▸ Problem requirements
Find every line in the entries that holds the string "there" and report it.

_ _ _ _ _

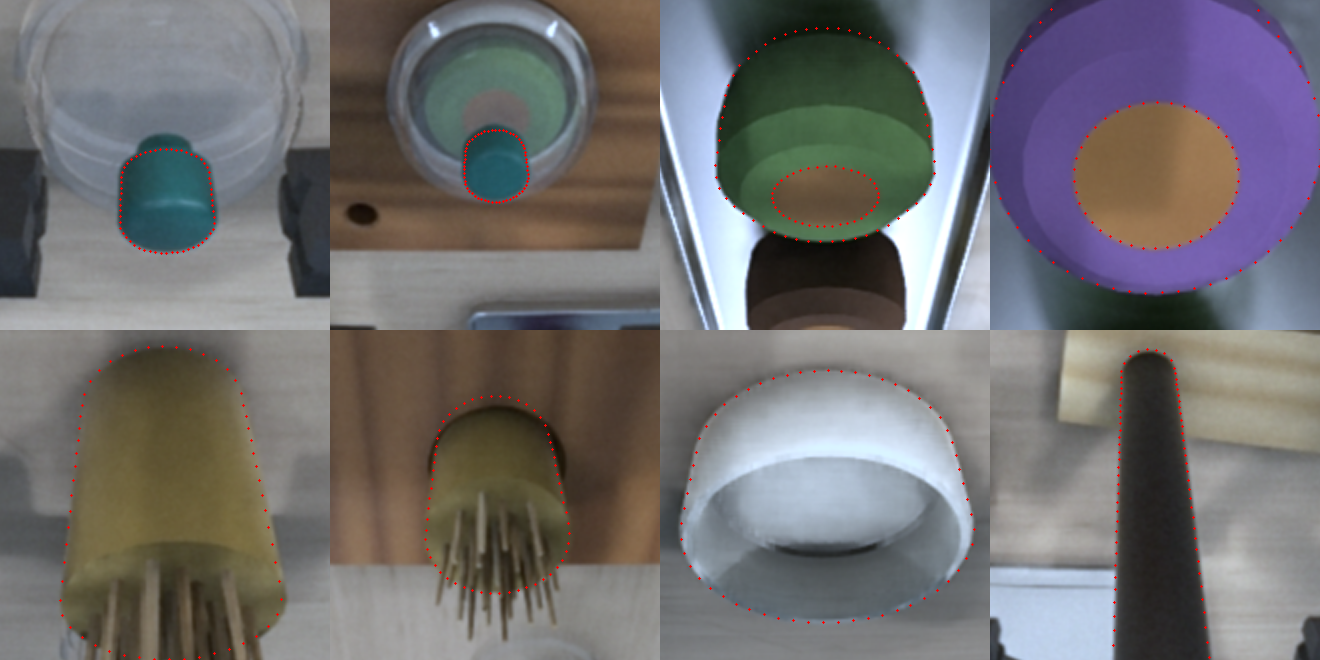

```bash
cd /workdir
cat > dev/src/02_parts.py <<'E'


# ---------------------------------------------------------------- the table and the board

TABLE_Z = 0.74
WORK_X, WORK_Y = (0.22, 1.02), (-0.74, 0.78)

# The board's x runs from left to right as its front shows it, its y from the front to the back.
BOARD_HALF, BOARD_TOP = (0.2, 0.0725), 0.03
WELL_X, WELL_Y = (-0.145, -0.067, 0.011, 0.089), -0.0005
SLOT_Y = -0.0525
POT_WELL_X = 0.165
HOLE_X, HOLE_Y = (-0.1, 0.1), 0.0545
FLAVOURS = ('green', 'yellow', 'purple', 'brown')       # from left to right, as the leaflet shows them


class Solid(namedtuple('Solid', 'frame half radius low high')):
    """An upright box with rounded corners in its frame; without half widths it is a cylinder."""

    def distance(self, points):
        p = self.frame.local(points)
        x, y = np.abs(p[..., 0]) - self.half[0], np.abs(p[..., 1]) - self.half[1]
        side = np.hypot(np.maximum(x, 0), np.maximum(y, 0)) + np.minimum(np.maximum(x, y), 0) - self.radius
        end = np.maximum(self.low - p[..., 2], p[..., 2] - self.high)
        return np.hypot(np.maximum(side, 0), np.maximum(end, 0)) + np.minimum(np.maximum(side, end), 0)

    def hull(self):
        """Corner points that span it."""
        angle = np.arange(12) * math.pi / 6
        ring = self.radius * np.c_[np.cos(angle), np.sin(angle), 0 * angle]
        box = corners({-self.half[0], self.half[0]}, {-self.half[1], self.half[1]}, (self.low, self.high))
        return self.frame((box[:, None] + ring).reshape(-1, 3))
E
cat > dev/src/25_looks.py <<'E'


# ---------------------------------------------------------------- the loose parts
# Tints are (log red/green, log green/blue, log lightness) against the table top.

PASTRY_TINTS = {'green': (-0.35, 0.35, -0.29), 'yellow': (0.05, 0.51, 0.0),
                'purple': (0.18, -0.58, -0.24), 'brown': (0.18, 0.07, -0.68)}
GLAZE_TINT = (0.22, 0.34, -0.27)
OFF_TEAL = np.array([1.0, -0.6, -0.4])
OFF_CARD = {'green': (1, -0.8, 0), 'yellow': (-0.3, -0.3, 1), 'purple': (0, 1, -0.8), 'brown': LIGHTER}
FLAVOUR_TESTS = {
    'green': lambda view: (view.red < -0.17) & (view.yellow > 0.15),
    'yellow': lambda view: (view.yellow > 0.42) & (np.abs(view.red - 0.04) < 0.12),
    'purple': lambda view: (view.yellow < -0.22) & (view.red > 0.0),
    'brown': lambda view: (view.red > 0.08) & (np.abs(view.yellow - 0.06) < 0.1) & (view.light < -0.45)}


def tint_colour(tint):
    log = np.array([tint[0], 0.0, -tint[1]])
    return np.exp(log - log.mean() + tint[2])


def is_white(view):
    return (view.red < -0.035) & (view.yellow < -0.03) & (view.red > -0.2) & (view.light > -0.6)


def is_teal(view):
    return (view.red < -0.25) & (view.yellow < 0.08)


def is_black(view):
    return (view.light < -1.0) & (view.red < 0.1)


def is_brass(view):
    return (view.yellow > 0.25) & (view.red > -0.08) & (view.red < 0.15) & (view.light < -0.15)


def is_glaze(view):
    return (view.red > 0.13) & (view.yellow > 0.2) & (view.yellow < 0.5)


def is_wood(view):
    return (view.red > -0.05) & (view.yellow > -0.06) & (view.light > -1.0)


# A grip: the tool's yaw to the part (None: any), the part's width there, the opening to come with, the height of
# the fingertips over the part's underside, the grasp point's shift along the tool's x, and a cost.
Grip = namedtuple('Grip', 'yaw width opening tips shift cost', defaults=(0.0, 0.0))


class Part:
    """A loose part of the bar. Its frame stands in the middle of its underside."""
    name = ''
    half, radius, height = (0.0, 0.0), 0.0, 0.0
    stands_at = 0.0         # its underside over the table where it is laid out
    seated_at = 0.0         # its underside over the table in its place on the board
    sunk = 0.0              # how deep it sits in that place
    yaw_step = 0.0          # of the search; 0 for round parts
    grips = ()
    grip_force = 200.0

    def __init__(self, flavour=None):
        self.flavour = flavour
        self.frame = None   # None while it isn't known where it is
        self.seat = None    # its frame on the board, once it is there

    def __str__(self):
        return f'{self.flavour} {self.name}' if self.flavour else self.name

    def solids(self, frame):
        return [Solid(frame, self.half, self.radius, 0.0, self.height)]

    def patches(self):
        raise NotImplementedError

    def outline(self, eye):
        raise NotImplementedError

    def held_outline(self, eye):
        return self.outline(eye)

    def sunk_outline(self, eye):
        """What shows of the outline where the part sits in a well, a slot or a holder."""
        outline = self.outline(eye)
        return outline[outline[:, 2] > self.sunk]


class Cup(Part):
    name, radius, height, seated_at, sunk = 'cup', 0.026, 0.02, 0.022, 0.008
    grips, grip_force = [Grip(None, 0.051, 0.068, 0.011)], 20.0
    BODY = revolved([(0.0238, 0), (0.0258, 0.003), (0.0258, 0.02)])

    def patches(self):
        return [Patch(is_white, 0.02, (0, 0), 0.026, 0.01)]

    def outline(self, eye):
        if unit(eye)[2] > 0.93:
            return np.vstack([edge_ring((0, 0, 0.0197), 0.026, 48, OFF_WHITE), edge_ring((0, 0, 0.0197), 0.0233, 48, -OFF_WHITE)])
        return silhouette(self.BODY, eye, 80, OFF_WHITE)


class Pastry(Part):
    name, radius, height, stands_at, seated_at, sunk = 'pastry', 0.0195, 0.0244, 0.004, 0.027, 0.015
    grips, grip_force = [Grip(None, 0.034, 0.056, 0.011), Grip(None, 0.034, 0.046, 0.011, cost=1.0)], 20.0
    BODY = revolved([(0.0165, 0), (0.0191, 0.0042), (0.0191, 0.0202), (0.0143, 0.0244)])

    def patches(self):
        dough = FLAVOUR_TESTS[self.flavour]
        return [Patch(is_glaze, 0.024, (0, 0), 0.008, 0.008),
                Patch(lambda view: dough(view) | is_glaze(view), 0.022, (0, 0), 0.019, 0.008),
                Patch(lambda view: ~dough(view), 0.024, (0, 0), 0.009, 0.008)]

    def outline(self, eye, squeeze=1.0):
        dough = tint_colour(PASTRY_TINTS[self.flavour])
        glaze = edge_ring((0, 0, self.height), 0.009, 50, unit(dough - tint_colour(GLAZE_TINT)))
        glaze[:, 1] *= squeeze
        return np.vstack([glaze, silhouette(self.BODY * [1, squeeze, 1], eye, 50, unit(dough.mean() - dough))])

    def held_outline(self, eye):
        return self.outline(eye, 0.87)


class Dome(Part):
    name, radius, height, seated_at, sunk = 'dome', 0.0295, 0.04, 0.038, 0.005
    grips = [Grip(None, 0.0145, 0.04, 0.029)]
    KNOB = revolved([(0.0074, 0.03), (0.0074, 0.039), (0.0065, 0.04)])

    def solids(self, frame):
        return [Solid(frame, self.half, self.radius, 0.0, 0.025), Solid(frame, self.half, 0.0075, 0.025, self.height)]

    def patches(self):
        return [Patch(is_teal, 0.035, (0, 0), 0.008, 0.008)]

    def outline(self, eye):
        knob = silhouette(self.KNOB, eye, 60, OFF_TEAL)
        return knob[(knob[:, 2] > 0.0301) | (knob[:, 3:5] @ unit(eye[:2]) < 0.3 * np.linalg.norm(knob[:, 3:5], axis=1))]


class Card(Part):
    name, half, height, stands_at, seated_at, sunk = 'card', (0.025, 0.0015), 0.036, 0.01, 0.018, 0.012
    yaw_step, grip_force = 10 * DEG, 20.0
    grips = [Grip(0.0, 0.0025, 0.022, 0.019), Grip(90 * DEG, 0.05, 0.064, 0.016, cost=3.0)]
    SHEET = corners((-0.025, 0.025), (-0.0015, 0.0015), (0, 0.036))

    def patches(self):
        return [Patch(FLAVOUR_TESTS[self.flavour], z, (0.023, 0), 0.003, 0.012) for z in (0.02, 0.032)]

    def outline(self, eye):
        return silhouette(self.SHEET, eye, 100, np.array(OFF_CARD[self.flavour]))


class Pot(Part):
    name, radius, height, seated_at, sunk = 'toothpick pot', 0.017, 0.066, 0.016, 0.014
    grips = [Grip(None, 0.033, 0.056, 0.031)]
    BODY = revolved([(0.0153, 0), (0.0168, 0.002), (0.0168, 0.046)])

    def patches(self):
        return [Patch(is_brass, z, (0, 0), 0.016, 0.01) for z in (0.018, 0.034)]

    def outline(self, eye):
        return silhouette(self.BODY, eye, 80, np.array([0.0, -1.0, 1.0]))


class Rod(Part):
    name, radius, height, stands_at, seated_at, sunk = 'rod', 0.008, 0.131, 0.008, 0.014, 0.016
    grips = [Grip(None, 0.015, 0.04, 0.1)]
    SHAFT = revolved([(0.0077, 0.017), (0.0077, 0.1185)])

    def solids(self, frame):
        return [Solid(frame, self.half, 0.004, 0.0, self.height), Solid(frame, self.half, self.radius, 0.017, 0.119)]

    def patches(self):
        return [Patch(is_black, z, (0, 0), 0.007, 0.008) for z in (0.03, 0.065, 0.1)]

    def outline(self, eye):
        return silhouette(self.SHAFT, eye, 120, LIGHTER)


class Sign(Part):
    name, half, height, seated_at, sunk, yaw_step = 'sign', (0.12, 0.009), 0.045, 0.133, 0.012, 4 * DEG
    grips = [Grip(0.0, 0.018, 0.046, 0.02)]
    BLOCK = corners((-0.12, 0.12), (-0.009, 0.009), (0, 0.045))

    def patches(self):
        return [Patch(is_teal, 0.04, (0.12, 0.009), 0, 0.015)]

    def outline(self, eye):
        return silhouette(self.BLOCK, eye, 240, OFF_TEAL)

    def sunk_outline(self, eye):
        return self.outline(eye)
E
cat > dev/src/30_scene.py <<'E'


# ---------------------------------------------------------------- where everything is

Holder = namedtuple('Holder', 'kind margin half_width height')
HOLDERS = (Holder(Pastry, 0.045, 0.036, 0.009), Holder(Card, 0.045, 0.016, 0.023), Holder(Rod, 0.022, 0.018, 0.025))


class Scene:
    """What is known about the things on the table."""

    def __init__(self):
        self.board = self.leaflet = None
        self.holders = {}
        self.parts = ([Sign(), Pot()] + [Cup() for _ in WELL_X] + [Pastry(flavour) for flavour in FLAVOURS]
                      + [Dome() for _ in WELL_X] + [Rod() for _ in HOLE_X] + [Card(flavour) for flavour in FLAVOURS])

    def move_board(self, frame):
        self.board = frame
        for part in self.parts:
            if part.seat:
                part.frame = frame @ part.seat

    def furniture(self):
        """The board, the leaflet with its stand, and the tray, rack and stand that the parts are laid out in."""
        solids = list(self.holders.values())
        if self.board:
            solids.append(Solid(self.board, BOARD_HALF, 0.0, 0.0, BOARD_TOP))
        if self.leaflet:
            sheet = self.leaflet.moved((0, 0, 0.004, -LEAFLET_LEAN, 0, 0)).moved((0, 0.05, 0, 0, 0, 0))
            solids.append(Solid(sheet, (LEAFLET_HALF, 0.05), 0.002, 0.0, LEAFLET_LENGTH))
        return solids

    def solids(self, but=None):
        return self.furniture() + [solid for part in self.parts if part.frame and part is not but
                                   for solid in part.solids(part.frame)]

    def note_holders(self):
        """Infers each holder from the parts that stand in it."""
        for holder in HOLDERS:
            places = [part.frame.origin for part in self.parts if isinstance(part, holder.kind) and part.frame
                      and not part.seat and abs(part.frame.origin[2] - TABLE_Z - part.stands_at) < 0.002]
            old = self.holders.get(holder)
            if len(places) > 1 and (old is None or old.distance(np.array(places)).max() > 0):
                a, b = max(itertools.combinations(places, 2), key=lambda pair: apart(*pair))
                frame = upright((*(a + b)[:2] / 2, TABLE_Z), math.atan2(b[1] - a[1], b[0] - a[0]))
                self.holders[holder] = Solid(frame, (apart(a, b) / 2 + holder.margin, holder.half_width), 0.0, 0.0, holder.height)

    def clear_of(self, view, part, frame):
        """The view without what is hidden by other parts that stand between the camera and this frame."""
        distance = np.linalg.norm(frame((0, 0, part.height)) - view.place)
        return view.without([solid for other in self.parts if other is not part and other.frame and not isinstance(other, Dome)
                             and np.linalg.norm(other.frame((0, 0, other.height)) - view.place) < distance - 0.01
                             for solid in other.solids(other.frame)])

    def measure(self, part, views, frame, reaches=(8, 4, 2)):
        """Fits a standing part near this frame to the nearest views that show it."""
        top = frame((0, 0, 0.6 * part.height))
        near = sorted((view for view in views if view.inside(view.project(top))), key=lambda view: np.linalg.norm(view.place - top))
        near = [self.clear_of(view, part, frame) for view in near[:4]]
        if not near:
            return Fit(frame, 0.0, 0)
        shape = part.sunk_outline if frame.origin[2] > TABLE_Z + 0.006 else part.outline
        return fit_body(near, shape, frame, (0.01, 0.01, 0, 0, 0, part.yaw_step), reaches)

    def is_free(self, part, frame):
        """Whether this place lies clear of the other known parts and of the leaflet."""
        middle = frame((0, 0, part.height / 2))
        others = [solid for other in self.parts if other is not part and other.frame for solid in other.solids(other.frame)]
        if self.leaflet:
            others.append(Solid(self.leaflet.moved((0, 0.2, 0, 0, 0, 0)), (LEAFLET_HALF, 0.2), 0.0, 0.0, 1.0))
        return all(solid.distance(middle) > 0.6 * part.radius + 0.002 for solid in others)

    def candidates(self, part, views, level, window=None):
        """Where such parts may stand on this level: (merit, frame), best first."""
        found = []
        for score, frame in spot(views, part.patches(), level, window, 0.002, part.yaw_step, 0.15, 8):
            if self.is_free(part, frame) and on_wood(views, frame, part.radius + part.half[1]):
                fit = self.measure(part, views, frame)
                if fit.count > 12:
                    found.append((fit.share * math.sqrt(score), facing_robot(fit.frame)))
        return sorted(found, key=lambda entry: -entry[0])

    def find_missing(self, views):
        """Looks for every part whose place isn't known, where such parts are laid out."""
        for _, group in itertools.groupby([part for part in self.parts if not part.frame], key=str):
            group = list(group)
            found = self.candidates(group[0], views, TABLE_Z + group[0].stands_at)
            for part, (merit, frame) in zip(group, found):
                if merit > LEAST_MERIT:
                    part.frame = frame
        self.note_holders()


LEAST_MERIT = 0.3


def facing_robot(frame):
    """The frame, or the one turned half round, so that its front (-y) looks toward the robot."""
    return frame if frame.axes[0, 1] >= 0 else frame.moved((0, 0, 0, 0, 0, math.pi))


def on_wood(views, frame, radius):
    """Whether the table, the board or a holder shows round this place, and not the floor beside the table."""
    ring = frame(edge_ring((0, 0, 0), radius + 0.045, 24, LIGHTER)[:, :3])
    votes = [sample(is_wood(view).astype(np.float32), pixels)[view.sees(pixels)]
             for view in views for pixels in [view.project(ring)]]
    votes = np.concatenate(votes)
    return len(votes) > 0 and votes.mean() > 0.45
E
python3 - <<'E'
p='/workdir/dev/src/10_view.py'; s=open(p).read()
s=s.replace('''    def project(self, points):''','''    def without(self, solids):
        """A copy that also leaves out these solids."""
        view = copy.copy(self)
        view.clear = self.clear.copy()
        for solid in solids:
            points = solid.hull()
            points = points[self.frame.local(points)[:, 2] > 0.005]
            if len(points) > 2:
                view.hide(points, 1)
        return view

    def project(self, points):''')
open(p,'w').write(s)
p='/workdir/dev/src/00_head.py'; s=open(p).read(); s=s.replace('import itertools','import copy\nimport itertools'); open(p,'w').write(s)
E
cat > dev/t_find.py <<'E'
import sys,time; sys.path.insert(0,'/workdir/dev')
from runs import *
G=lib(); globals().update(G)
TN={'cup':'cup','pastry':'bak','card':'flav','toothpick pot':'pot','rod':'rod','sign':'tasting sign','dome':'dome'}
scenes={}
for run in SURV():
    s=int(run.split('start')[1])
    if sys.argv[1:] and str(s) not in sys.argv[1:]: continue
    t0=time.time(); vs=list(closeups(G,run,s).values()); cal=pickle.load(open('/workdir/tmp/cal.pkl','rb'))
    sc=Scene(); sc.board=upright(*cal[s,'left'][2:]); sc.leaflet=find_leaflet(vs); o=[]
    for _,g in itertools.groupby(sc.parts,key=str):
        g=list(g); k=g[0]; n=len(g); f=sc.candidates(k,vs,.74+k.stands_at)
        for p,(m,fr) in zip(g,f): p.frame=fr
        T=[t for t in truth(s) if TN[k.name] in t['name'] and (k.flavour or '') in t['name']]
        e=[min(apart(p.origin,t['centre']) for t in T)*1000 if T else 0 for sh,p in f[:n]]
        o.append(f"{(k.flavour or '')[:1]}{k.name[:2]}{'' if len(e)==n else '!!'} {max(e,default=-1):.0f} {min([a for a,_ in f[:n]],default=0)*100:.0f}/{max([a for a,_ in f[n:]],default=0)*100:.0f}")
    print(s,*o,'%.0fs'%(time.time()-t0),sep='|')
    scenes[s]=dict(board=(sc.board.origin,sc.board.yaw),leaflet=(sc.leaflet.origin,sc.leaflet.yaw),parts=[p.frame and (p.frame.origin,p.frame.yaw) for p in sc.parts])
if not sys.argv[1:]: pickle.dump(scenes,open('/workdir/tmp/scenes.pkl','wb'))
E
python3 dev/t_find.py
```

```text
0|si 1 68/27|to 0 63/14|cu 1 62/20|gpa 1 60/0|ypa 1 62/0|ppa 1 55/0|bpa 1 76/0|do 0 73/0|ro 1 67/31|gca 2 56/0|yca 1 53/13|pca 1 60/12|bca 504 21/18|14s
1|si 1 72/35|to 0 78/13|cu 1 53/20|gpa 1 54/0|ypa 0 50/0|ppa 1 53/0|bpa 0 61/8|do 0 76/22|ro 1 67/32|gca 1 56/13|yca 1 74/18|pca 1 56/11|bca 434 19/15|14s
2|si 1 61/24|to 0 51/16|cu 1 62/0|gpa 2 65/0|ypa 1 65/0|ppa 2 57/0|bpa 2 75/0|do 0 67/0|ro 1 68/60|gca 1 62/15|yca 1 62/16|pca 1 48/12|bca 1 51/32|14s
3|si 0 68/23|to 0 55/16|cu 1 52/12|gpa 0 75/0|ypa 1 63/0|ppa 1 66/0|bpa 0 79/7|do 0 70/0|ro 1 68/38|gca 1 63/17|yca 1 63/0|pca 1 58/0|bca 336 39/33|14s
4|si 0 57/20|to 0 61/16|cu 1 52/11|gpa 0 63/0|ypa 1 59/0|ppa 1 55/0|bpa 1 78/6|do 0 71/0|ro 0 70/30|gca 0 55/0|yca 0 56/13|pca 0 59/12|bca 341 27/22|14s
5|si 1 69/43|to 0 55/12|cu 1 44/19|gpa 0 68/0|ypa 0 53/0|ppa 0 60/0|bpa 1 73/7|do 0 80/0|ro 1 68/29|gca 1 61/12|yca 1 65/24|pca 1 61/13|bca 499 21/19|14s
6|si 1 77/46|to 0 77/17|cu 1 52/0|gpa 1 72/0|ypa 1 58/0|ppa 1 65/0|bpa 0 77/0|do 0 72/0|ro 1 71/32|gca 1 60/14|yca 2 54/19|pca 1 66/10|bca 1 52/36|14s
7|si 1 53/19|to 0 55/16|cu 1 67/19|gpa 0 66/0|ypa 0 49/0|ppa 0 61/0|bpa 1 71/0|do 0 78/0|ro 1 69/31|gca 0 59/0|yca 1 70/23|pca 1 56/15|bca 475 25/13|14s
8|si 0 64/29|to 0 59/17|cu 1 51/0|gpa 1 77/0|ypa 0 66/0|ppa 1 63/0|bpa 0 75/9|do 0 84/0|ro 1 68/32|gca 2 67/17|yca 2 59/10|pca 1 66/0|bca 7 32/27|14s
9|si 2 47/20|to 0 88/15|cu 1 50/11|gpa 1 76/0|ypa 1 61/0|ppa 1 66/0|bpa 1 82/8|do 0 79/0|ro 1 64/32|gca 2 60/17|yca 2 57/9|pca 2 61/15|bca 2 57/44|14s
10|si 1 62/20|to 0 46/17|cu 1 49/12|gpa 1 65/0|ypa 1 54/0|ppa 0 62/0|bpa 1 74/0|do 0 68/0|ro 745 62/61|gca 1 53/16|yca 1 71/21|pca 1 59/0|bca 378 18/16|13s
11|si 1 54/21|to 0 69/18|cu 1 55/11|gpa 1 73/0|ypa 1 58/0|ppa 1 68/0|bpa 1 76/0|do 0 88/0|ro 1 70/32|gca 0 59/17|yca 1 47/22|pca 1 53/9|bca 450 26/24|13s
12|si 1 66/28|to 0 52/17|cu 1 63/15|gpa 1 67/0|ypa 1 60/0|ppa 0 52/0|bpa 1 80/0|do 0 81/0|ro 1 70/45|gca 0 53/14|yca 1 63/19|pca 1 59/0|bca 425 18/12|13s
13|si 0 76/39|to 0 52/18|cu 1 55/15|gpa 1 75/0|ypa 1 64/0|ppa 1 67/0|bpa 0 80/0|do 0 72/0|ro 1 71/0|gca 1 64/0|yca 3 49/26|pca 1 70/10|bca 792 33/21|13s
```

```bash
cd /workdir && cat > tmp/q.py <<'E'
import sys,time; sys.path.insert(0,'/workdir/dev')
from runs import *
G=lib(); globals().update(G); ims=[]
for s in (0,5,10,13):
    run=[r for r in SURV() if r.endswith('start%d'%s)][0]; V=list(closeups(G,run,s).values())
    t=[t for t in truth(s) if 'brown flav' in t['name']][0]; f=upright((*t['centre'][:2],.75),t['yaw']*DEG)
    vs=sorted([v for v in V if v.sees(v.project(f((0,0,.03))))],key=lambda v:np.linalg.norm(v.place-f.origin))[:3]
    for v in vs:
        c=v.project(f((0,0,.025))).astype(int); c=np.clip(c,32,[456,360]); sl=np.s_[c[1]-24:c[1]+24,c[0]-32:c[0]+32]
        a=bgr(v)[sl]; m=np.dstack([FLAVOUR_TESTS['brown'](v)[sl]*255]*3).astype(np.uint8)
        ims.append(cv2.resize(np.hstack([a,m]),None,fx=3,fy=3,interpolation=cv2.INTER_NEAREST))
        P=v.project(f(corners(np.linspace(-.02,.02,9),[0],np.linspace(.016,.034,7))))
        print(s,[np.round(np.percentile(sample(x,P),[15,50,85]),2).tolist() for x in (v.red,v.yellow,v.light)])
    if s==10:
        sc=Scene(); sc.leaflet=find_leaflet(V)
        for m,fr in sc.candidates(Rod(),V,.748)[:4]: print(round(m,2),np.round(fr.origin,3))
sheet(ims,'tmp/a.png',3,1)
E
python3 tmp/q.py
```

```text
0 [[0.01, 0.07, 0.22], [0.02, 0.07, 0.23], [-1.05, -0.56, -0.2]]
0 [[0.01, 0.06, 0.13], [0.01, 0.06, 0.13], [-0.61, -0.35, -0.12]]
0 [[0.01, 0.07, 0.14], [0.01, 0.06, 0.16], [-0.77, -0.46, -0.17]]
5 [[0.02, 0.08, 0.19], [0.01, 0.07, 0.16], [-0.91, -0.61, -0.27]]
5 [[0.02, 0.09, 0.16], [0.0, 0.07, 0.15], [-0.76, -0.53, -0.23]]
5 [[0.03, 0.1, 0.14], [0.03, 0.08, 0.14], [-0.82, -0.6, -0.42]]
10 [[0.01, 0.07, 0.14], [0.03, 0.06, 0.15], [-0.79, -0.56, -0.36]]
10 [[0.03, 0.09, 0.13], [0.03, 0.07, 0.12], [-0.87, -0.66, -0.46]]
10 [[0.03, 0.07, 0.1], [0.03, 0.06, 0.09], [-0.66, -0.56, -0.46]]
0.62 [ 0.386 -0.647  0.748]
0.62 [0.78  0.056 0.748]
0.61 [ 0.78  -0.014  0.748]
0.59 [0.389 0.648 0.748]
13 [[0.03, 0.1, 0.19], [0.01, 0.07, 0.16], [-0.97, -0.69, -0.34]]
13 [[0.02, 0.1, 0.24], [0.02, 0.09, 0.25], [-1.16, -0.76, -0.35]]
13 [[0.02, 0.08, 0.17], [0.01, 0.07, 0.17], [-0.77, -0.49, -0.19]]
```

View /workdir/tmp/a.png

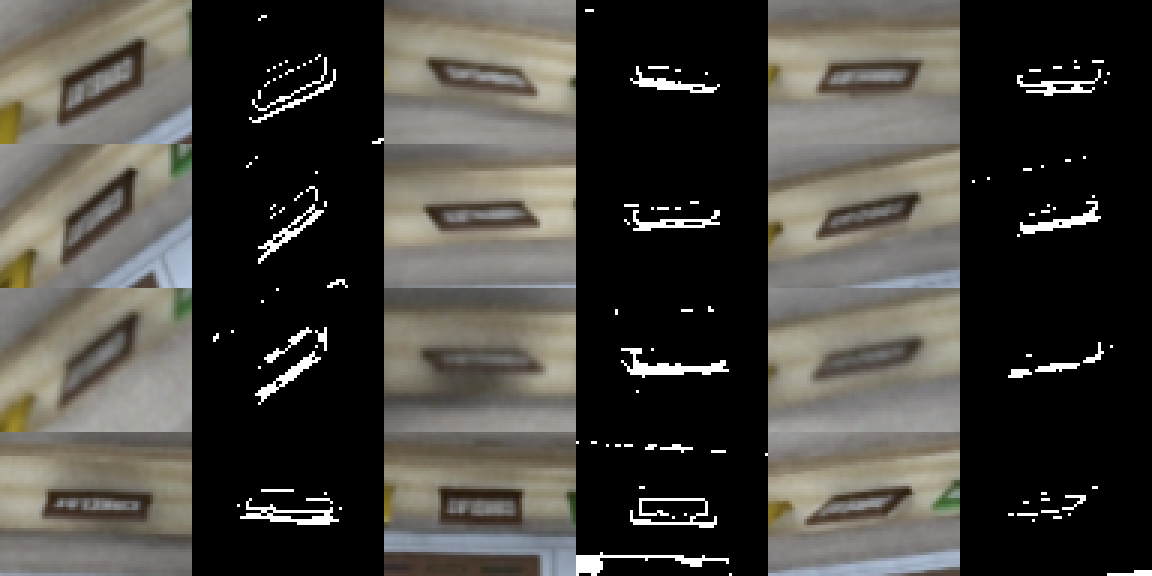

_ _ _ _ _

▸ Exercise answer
# A grip: the tool's yaw to the part (None: any), the part's width there, the opening to come with, the height of
        self.seat = None    # its frame on the board, once it is there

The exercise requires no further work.